The legends surrounding colours are legion. Once when a relieving force that arrived too late was burying the bodies of a regiment that had been annihilated they found the unit’s colour wound round the body of the Ensign under his tunic. It is preserved to this day with bayonet slits, bullet holes and the dark blood stains of the long dead but never forgotten young officer.

Another occasion was when the officers of a unit to be disbanded dismissed the servants at their last dinner and with armed guards on the doors cut the colour into pieces. Each was eventually buried with a piece of it, the story of the missing colour only coming to light after the last officer died.

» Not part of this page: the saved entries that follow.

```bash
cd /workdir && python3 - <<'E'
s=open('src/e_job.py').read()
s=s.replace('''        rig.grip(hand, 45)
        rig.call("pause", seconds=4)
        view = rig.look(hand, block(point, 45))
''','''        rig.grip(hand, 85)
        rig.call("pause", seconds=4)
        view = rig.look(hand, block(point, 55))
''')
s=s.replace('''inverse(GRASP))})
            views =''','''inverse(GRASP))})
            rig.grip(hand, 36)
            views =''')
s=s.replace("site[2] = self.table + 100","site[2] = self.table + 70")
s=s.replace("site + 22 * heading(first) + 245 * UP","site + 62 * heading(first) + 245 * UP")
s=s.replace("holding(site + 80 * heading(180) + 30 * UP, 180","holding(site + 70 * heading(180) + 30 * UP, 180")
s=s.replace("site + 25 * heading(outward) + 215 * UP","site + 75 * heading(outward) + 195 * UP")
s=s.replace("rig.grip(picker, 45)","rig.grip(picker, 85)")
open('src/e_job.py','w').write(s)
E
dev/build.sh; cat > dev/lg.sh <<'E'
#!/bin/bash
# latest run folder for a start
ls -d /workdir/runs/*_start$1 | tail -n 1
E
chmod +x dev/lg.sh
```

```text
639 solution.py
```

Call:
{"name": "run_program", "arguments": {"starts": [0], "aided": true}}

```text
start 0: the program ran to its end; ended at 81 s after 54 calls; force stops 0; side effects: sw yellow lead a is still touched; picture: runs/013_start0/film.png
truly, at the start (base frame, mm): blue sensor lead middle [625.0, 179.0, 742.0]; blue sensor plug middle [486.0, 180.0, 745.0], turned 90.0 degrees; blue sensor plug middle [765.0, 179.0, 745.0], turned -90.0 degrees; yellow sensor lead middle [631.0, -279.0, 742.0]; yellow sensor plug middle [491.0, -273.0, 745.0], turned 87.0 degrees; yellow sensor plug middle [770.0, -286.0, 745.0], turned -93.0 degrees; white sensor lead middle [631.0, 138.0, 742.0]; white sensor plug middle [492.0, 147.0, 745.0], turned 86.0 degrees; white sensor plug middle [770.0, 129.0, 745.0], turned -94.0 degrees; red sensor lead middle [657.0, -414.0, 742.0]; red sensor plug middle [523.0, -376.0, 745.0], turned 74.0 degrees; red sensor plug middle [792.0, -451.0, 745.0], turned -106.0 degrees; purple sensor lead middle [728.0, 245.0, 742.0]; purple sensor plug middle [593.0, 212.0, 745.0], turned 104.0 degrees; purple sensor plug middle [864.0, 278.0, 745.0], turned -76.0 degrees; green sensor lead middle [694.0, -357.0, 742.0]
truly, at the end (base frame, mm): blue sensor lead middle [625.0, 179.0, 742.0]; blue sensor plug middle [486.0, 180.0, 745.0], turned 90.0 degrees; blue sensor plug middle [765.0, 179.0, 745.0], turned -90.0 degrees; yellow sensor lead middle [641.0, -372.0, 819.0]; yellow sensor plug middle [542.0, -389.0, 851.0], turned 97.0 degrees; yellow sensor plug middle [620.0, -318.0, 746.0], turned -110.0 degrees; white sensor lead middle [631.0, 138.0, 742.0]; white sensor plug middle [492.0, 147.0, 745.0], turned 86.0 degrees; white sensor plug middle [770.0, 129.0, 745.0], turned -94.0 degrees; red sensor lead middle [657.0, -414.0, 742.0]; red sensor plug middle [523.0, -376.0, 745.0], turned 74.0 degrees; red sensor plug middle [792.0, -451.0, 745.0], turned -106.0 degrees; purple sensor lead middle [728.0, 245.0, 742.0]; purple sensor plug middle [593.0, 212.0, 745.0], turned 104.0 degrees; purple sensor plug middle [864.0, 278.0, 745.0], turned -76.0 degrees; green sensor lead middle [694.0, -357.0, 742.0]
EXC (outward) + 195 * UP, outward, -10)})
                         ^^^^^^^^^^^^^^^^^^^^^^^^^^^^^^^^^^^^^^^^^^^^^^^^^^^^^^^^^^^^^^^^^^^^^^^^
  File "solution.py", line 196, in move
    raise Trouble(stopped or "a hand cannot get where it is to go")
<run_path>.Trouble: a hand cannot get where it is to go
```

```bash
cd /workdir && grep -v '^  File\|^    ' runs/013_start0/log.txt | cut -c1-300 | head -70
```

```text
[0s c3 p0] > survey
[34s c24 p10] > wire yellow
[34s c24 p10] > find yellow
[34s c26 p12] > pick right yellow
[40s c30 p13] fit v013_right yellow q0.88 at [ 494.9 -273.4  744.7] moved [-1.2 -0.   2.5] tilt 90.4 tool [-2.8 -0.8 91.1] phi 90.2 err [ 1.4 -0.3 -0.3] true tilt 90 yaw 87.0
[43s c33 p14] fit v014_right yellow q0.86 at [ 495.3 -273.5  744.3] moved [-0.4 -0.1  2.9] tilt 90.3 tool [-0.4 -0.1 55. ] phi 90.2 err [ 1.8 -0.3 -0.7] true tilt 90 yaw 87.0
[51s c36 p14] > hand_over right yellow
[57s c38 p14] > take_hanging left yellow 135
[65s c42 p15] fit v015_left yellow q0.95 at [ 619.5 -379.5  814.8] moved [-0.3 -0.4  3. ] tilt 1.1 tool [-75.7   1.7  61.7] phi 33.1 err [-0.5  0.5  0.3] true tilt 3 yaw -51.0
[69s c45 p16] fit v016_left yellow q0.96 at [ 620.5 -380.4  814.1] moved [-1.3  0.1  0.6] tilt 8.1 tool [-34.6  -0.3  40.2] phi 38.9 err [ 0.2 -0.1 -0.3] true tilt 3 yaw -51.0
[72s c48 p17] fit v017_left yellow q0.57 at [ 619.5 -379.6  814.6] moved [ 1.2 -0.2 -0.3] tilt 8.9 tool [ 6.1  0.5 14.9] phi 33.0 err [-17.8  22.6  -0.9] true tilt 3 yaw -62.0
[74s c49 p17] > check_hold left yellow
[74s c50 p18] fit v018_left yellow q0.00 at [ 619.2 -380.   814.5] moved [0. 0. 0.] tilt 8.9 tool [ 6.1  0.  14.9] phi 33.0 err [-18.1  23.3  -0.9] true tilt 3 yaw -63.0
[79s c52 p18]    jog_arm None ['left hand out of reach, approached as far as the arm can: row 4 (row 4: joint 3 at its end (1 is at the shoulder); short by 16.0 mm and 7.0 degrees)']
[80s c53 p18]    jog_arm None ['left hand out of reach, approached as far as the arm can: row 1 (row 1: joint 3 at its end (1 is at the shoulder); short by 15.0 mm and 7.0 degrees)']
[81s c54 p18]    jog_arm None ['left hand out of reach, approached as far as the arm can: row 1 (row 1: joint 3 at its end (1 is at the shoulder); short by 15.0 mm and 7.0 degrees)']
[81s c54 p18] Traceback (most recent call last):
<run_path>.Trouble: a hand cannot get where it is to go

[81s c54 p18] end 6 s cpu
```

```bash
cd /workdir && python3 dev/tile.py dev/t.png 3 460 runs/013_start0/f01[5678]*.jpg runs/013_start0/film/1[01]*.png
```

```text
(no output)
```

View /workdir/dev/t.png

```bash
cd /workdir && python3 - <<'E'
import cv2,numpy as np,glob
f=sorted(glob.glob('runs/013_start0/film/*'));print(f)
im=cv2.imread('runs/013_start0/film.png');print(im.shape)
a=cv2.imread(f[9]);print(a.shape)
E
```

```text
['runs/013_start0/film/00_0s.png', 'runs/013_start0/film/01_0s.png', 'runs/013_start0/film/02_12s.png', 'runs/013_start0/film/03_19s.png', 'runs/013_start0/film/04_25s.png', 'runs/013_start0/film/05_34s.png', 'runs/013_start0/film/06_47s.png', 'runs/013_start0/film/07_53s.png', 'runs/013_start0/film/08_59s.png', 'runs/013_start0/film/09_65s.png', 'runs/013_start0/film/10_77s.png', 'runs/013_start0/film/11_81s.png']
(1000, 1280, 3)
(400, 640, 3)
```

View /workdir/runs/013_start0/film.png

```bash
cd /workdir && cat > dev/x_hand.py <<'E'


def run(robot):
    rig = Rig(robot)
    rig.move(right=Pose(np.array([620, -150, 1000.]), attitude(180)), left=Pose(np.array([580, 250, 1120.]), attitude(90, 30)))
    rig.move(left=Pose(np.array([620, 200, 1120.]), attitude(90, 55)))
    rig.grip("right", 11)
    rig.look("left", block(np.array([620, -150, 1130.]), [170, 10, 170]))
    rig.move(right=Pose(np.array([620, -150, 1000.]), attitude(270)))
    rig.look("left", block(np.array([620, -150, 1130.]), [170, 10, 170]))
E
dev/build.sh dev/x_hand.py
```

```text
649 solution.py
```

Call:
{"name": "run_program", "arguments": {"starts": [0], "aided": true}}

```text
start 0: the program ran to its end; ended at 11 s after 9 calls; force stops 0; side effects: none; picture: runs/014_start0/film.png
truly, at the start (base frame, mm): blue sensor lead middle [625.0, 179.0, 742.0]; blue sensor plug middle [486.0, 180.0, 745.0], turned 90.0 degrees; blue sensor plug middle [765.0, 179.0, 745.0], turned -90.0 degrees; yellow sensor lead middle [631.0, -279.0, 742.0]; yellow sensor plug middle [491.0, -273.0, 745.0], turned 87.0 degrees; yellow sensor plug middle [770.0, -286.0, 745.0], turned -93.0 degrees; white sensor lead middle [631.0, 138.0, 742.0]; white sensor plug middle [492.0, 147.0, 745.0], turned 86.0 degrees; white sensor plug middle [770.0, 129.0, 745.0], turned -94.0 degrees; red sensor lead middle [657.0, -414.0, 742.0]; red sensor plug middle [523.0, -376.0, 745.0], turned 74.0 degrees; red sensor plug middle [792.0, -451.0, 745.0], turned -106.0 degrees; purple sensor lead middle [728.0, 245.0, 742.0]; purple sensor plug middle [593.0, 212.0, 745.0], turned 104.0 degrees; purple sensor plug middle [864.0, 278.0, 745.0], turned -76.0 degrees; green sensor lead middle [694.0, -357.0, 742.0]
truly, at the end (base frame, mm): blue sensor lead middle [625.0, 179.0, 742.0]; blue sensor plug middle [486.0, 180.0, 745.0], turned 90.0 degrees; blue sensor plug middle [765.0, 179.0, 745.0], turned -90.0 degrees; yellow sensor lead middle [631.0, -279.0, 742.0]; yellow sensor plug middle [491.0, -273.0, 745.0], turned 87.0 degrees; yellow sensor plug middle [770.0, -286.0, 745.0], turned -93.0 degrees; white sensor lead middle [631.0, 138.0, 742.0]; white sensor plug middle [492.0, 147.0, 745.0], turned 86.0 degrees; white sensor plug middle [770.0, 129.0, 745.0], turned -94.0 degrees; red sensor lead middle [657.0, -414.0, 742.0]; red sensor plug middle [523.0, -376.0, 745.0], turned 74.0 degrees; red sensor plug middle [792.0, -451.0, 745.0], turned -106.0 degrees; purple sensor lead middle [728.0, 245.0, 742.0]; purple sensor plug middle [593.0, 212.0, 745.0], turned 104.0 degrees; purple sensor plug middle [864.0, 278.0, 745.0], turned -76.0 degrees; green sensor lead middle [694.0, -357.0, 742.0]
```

Proper colours have not been taken into battle since 1881, although the PPCLI carried in World War I a Camp colour embroidered and presented by Lady Patricia herself. After the war she decorated the colour by augmenting it with a laurel wreath a custom also observed by Queen Victoria, dating back into antiquity. This same regiment is the only one in the Canadian Forces to carry the blue streamer of a United States Presidential unit citation for its participation in the battle at Kapyong, Korea in 1951.

Military Man is a strange animal by nature, as the non-military always remind him. His colours have always been a lasting physical symbol of the brotherhood he needs and experiences with his comrades, They have been lost and rewon, carried by earthquakes along with their guardians who refused to leave them for their own safety and defended to the end of life by boys in their teens. They have been burnt, buried, captured, torn to shreds, blown to pieces and laid up in tattered ruins of silken thread in churches and museums.

So when the guidon of the Garrys is laid up next month it will mean something to those who stormed ashore on the beaches of France on that same day 26 years ago. Older eyes may seek the names of the little French towns where they fought twenty-seven years before D Day while younger men will recall blue helmets, white jeeps and then blazing sands of the Sinai Desert. Only ghosts will be there to silently attest to the buffalo guns of Fish Creek and Batoche but the “Deeds not words”, will suffice for their absence.

To the cynical it will be an old flag put away with unnecessary formality, but those with a sense of history may muse on Sir Edward Hamley’s Poem:

A moth-eaten rag on a worm-eaten pole,
It does not look likely to stir a man’s soul
‘Tis the deeds that were done ‘neath the moth-eaten rag,
When the pole was a staff, and the rag was a flag.